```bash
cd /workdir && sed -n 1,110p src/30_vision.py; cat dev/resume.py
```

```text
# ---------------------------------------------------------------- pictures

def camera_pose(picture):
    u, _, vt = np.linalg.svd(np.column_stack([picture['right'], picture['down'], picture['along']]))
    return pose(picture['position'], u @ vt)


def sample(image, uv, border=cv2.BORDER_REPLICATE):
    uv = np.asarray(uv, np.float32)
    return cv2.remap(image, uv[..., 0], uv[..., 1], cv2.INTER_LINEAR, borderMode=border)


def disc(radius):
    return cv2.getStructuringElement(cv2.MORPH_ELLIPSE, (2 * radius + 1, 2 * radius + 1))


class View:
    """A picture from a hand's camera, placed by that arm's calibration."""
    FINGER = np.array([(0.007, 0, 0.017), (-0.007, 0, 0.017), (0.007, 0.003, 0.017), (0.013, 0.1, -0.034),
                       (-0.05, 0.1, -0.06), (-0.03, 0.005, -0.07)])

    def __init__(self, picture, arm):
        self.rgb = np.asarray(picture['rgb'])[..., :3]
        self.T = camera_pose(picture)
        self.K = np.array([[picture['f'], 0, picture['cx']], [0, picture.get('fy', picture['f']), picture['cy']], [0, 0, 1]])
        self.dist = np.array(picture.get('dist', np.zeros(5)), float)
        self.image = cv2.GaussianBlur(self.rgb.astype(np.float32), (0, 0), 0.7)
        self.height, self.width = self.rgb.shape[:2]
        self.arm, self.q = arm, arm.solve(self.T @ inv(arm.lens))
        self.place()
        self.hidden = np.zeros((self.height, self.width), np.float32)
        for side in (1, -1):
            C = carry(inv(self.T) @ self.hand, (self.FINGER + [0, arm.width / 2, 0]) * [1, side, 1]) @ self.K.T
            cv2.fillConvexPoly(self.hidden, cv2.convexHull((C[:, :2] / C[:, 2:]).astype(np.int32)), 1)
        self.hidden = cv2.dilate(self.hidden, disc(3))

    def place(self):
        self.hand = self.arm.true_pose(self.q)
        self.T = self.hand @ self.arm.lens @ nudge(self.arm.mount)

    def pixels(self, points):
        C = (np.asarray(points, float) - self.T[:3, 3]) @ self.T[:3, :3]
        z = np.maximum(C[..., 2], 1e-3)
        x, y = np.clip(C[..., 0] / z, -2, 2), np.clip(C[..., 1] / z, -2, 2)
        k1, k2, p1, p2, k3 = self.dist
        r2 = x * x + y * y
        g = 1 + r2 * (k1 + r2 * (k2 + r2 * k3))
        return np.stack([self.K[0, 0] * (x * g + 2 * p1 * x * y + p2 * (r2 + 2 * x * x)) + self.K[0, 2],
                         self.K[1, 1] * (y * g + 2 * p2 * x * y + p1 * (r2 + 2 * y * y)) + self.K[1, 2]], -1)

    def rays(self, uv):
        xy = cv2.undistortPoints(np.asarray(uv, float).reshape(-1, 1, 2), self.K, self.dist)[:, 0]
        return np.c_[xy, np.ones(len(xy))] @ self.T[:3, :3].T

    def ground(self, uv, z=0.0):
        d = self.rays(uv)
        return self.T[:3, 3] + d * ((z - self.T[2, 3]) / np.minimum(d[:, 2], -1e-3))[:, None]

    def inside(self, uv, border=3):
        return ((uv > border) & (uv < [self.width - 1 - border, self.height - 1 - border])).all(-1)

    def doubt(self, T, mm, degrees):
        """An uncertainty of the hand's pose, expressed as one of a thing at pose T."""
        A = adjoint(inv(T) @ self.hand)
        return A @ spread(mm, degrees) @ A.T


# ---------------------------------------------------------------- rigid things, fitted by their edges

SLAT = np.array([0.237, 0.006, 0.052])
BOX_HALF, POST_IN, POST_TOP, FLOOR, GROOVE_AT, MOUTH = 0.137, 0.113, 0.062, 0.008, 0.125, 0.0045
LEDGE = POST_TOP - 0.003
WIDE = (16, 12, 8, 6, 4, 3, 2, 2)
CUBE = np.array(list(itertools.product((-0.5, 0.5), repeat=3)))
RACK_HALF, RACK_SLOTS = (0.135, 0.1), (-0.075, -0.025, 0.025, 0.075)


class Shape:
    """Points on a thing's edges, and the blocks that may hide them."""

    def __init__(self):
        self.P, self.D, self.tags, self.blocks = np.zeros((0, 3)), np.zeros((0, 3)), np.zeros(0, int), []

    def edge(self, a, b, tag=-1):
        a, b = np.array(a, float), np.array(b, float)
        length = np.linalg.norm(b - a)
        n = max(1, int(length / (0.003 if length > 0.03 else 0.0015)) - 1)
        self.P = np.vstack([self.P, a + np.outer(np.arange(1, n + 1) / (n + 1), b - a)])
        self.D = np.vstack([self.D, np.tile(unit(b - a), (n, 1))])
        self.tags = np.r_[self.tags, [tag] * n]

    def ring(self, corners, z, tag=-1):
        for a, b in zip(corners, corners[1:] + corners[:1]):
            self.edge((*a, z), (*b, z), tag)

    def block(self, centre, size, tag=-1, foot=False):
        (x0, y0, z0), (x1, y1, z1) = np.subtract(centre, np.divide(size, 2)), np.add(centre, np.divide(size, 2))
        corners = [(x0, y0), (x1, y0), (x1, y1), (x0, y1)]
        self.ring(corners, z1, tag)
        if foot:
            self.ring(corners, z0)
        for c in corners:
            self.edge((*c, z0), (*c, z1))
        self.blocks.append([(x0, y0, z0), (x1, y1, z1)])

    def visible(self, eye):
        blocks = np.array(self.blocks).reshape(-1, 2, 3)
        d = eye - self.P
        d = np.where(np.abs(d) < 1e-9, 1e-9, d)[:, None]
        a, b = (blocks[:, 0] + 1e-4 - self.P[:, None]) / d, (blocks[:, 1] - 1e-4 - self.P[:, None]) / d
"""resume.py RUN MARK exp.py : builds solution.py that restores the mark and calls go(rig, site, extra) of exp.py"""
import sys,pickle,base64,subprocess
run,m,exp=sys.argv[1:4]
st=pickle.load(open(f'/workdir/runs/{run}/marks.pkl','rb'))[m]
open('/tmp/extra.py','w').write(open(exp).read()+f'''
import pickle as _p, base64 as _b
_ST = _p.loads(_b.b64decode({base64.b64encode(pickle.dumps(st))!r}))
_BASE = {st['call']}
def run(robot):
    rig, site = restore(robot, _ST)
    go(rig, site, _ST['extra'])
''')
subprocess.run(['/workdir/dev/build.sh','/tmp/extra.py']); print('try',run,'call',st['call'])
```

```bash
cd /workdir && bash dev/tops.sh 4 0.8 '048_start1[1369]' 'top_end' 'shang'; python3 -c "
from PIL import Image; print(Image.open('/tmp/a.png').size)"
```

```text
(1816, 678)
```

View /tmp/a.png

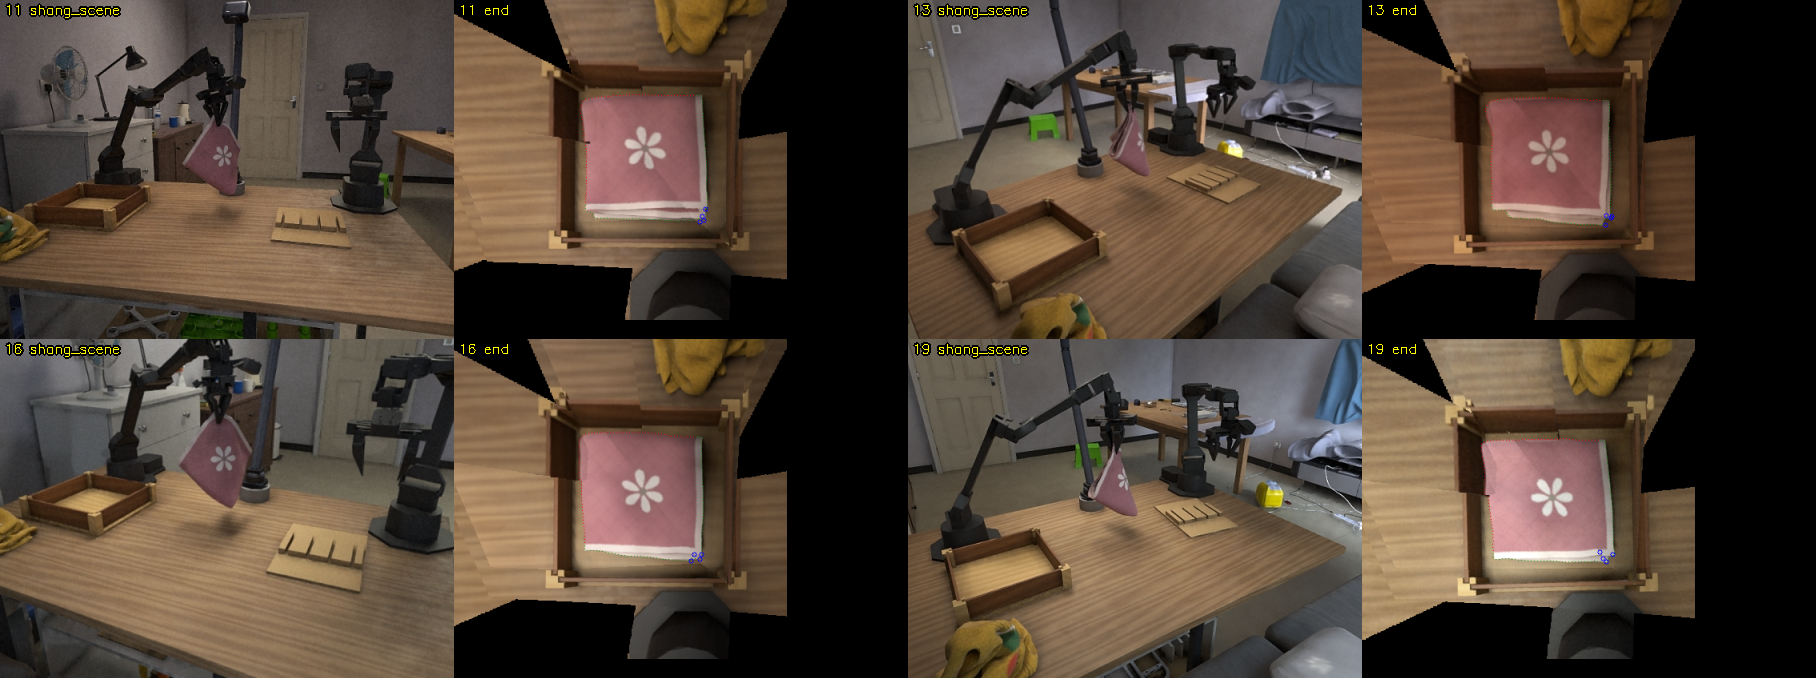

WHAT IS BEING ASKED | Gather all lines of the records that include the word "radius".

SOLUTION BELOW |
def disc(radius):
    return cv2.getStructuringElement(cv2.MORPH_ELLIPSE, (2 * radius + 1, 2 * radius + 1))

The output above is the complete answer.